I. Acceptance of the Material

1. When the ultrasonic inspection is carried out on the composite rate of the titanium - steel composite board, instead of the lubricant coupling agent, water or water glass shall be used.
2. The quality of titanium plate, steel plate shall meet BG/T3621-94 standard; the quality of titanium - steel composite plate should meet GB8546-87, GB8547-87 standard or be made as the agreement between the two parties of supplier and demander; the quality of titanium pipe shall meet GB/T3624- 95 standard; the selected titanium wire shall comply with the provisions of GB/T3623-1998.
3. The inspection of the outline dimension and surface quality of the composite board shall be carried one by one and the measurement of the thickness of the composite board is allowed to be carried on one sheet for each batch.

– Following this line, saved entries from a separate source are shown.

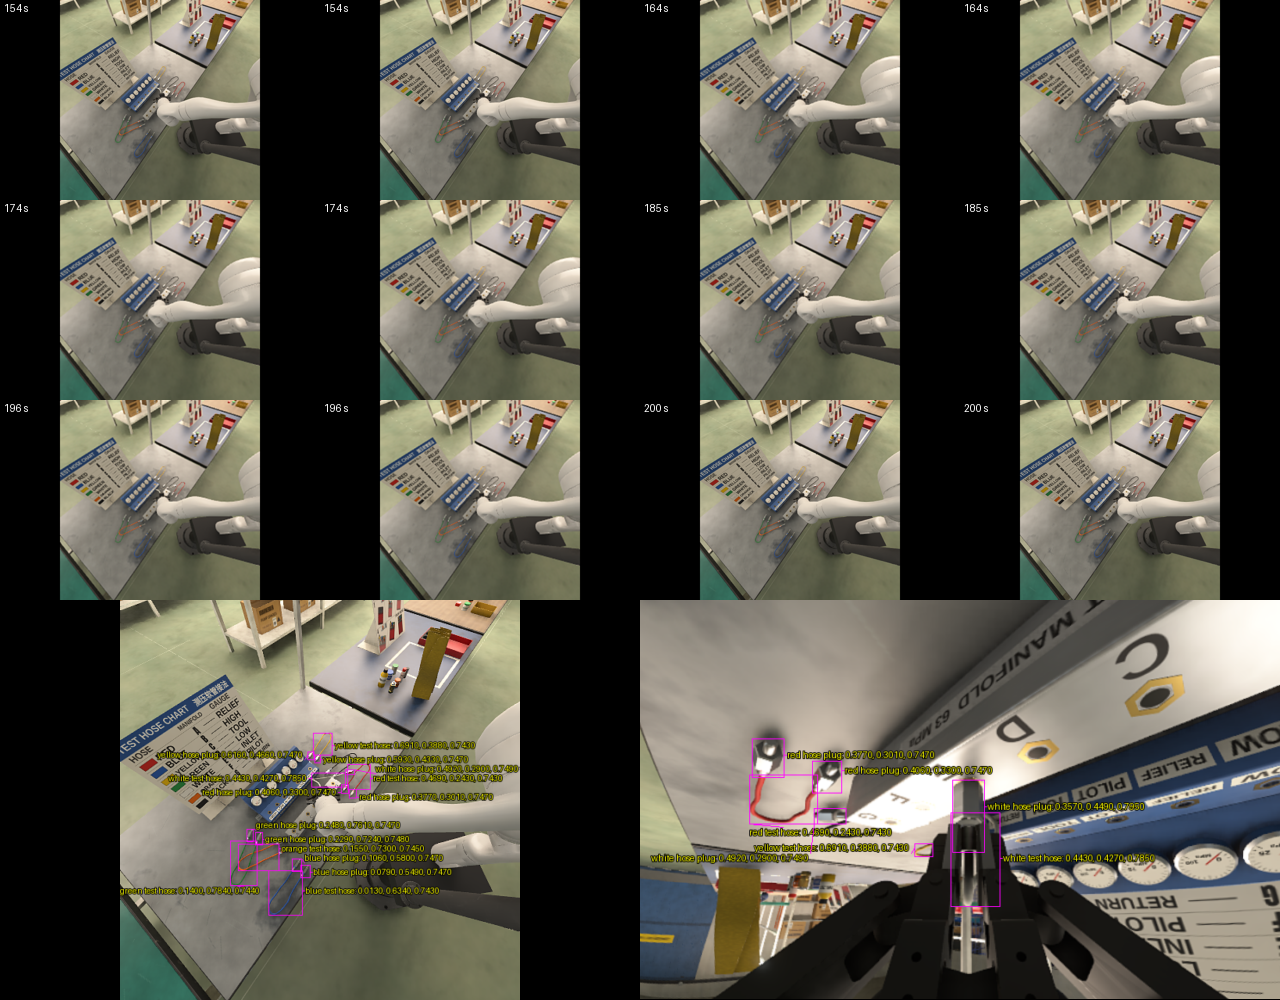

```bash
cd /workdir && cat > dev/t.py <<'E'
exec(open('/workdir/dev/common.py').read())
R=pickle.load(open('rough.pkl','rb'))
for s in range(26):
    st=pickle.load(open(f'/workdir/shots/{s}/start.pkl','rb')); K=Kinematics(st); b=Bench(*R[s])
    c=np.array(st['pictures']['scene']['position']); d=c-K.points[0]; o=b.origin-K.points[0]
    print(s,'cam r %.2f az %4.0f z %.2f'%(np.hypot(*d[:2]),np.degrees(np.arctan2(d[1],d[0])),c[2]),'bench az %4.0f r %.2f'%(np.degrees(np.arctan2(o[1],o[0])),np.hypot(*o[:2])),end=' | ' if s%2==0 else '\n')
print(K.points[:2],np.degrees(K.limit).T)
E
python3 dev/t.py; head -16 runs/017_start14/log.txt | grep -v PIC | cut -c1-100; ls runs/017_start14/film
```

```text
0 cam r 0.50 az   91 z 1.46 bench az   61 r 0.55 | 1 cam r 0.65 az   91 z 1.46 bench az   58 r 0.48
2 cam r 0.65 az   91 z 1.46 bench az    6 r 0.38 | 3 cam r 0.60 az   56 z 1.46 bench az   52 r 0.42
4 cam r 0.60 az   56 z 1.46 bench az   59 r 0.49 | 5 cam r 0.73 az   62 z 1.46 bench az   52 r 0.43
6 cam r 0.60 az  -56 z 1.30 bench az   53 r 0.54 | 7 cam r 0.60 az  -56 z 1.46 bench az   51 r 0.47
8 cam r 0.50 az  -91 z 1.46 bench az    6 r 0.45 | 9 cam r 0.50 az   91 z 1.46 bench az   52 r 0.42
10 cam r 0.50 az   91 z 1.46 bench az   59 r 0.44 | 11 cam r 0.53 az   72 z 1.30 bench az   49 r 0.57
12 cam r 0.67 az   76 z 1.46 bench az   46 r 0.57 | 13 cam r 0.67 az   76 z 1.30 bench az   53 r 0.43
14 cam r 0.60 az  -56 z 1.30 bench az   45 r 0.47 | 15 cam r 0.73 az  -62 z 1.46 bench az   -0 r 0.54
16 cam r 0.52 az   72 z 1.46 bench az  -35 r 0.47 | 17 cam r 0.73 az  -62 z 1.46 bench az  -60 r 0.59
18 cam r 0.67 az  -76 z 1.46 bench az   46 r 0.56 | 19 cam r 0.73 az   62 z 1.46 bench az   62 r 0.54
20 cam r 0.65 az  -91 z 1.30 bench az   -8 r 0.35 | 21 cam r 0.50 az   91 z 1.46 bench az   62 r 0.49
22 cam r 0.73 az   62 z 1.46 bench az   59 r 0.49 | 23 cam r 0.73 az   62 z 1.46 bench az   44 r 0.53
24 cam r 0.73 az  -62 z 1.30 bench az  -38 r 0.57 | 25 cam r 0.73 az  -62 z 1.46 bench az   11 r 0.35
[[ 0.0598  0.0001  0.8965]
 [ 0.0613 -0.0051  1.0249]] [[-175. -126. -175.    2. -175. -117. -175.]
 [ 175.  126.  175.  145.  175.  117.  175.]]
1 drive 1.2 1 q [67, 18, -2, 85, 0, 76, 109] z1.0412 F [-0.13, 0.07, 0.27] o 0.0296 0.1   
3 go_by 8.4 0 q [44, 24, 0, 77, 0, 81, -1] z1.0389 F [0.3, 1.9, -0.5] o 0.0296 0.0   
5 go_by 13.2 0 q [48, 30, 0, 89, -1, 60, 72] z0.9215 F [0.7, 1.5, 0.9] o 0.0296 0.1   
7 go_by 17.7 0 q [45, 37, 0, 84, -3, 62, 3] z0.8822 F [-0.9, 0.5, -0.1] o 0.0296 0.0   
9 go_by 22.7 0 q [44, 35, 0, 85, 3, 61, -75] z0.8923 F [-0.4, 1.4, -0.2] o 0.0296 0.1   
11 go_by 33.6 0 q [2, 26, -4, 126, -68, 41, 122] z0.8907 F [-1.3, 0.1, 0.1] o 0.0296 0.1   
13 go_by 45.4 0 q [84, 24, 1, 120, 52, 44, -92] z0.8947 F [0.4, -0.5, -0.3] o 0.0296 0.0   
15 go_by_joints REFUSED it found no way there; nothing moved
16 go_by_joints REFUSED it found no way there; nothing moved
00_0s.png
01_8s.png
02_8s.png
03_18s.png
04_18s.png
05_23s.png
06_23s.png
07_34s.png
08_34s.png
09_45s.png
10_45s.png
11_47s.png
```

II. Matters Needing Attention in Cutting

The titanium materials and titanium - steel composite board may be cut by flame, plasma, punching or machinery processing method.
1.When the flame cutting, plasma cutting are applied, because the titanium is susceptible to oxidation above 300 ℃, and its thermal conductivity is low, the titanium is easier to cut than general steels. Thus, the gas-cutting speed shall be 4-5 times faster than the steel plate. After gas-cutting of the titanium, there is gas contamination layer on the cut surface with the depth of about 2mm, which shall be removed mechanically.
2. When the titanium - steel composite board is cut mechanically, the primary layer shall be downward; when cut by flame or plasma, the composite board shall keep enough height from the ground, with the cladding layer upward or downward, and the oxidizing layer of the cut must be cleared before the welding.
3. The bevel surface of cutting shall not have cracks, delaminating and slag inclusion defects.
4. Determination of the cutting size of the cylinder must be based on the actual size formed of the shell cover.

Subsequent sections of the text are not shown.